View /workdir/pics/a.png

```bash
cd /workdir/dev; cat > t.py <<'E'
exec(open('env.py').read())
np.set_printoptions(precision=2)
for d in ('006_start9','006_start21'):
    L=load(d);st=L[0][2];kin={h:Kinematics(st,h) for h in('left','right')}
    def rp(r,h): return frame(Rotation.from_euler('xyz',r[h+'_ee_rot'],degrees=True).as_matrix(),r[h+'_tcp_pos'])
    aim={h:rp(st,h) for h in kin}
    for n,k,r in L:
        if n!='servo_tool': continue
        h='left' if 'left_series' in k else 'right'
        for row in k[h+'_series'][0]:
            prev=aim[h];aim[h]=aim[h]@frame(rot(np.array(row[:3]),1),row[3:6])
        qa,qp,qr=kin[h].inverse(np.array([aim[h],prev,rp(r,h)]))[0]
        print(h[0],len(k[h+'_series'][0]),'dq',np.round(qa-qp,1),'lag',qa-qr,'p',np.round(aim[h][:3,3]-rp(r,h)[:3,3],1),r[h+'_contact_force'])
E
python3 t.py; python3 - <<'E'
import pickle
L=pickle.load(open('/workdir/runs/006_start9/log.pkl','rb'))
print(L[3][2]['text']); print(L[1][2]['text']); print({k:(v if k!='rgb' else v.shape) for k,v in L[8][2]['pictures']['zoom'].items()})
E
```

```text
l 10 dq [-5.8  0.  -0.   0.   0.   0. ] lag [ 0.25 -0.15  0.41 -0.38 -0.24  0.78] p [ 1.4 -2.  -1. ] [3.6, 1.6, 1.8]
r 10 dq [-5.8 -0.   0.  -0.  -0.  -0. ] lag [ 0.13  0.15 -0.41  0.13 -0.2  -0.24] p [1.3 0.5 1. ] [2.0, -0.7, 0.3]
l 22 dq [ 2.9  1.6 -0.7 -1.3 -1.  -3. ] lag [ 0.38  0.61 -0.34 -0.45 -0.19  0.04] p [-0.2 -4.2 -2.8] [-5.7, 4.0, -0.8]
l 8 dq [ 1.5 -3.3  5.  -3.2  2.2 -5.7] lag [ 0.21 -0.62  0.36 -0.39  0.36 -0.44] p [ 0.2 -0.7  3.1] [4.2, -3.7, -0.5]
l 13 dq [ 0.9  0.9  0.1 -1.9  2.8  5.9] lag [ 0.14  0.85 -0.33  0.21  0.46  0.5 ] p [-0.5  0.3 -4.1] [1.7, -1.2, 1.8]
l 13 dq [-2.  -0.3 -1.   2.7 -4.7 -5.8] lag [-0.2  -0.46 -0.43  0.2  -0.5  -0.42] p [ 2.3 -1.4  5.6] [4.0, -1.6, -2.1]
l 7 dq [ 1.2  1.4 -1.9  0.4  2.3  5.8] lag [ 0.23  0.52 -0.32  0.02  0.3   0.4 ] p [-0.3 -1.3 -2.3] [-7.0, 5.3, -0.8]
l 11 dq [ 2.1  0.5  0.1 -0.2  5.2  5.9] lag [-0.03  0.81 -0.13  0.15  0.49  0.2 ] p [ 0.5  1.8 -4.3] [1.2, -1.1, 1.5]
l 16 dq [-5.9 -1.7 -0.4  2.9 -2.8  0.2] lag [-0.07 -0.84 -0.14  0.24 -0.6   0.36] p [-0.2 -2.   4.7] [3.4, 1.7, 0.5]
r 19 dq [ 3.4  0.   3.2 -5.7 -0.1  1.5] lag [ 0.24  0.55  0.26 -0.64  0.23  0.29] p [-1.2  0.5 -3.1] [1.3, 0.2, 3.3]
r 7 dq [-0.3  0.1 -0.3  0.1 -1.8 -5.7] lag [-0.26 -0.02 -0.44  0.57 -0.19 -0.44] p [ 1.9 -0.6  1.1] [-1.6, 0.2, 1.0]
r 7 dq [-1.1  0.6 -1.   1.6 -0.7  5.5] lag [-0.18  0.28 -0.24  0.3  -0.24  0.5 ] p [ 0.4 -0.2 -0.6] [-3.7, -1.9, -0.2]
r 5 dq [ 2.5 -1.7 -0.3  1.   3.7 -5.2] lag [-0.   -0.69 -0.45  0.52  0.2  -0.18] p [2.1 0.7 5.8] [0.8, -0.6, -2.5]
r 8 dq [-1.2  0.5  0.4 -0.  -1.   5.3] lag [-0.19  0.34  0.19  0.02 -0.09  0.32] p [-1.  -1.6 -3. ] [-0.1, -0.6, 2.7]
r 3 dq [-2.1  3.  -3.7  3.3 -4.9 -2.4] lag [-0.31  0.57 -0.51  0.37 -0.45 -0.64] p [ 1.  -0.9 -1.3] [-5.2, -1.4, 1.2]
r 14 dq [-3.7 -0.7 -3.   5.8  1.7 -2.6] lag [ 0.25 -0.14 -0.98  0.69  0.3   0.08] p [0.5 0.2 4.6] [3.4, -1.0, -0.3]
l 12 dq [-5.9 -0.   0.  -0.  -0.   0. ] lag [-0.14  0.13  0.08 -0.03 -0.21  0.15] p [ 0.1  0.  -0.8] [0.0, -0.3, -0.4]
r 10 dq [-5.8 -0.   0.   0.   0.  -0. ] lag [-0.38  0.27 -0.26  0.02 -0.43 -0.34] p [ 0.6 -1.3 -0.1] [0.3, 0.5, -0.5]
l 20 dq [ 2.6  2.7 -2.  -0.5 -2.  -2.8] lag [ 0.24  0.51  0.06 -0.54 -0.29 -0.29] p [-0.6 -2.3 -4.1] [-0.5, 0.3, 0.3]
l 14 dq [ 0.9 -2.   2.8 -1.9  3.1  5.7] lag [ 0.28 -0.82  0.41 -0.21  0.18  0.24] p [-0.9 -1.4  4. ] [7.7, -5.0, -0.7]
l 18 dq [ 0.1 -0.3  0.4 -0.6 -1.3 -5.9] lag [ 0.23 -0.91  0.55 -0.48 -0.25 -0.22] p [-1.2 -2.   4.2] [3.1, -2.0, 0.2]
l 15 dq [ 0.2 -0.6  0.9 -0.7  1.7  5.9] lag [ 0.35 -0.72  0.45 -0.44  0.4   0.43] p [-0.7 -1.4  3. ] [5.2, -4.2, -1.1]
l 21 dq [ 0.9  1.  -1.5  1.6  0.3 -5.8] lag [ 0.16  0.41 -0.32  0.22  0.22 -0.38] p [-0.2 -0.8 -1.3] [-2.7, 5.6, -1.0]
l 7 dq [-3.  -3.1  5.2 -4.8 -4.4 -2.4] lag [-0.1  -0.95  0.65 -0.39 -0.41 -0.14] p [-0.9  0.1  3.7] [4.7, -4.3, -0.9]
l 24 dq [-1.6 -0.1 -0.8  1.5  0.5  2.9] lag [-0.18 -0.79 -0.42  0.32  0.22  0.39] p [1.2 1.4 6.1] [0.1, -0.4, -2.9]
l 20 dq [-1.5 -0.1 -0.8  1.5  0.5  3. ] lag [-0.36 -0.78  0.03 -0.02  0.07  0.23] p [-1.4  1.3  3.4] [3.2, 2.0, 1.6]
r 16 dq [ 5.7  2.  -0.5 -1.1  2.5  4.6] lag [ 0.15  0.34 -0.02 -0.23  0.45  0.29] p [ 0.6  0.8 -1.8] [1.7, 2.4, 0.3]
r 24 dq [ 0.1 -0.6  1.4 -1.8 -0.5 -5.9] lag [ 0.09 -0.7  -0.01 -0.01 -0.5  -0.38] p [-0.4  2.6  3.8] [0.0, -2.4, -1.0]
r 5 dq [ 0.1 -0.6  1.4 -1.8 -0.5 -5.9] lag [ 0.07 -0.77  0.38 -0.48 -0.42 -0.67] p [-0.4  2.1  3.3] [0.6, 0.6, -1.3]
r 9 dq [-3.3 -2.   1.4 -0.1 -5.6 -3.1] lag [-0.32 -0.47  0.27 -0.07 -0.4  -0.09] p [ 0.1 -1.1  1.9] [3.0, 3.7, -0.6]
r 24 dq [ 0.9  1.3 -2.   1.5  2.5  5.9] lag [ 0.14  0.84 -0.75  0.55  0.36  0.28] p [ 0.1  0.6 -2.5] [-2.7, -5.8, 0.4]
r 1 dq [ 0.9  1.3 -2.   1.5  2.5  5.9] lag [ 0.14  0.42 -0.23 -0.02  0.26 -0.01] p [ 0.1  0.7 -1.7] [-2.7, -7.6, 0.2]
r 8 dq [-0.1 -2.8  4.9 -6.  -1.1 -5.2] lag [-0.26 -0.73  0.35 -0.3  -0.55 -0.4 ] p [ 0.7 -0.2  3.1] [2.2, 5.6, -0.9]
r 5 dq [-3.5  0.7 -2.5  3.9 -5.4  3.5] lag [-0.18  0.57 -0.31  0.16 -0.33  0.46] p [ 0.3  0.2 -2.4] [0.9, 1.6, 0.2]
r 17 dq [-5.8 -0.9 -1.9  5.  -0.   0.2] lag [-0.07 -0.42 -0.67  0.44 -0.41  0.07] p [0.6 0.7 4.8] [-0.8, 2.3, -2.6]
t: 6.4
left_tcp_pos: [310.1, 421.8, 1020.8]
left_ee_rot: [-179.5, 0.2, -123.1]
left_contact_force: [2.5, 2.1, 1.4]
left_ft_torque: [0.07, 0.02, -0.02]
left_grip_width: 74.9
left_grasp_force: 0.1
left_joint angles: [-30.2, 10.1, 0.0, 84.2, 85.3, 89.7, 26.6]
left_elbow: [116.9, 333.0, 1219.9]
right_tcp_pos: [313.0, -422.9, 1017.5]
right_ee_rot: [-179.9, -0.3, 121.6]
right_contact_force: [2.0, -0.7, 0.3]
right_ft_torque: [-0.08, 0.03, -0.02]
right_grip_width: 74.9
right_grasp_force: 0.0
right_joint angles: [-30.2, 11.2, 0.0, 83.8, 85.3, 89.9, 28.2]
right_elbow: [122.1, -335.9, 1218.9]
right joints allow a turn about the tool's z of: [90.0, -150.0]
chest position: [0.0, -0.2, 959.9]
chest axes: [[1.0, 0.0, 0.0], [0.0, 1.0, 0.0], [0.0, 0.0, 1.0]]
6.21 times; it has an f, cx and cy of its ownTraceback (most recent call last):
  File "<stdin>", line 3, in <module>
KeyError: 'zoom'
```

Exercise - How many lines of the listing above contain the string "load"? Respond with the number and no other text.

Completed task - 2